If your reason to move is development activity, the data supports Forgejo as the more active project: an analysis by honeypot.net counted 3,039 Forgejo commits against 1,228 Gitea commits over July 2024 to May 2025, and 232 Forgejo contributors against 153 for Gitea over the year ending May 2025. That is one signal among several; weigh it against your migration risk rather than treating it as decisive.

Section takeaway: migrating is not mandatory. The decision is a governance-and-activity preference weighed against migration risk, and both choices are defensible.

Pick Your Path and Back Up First

Your migration path comes down to one number: your Gitea version. On v1.22 or earlier you take the supported two-step path through Forgejo v10. On v1.23 or newer you choose a workaround by the data loss you can accept: SQL/schema downgrade, community scripts, repo/API migration, or a fresh-server staging migration. Whichever path you take, back up your data directory and database first, run forgejo doctor after, and confirm your repository, issue, and LFS counts match what you started with.

Identify your version, take the backup, and follow the matching row. The path is more involved than the old tutorials promised, but it is well-defined once you know where you stand on the version cliff.

Frequently Asked Questions

Can I Upgrade Directly from Gitea to Forgejo?

Yes, if you run Gitea v1.22 or earlier: upgrade directly to Forgejo v10.0, then upgrade Forgejo v10 to the current release. No, if you run Gitea v1.23 or newer. Forgejo v10.0 was the last release supporting a transparent direct upgrade, so newer Gitea versions need a workaround instead.

What Version of Gitea Is Compatible with Forgejo?

Gitea v1.22 and earlier have a supported direct upgrade path to Forgejo (up to Forgejo v10.0, then onward to current). Gitea v1.23 and newer have no officially supported direct path, because Forgejo stopped supporting transparent upgrades from Gitea v1.23+ as of releases after v10.0.

Can I Migrate from Gitea 1.26 to Forgejo?

Yes, but not through a supported direct upgrade. Your options are a repo/API migration, where Git history is the reliable part and metadata must be tested repo by repo, an experimental migration script, or a fresh-server staging migration using one of the unsupported 1.23+ methods above. There is no officially supported in-place path from Gitea 1.26.

Do My Personal Access Tokens Transfer?

Plan to recreate or rotate Personal Access Tokens after migration. Some migration paths do not preserve them, and even when tokens remain present, users should audit scopes before relying on them again. Any scripts or integrations using old tokens should be tested and updated after cutover.

Do My Gitea Actions Workflows Work in Forgejo?

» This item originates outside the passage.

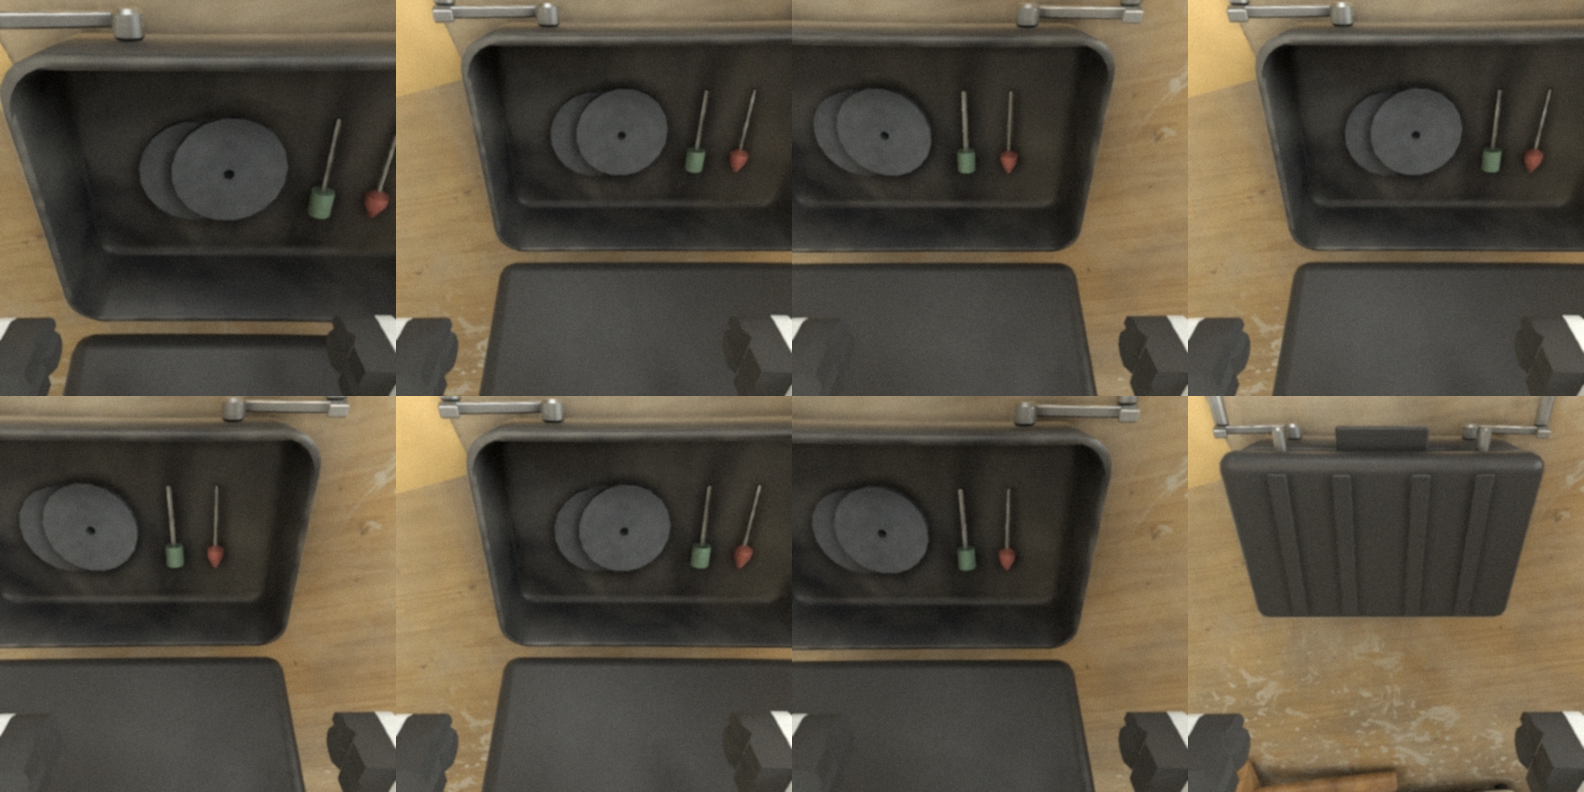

Mostly, with two required fixes. Workflow uses: short references break because Forgejo and Gitea pull actions from separate mirrors. Switch them to full GitHub URLs (for example, uses: https://github.com/sammcj/dotenv-output-action@main). You must also re-register your Actions runners, because their registration tokens are tied to the old hostname.

What About Migrating from Gogs to Forgejo?

That is a different migration with a different path and is out of scope here. This guide covers Gitea to Forgejo specifically; for a Gogs source, consult Forgejo's official migration documentation for the Gogs-specific procedure.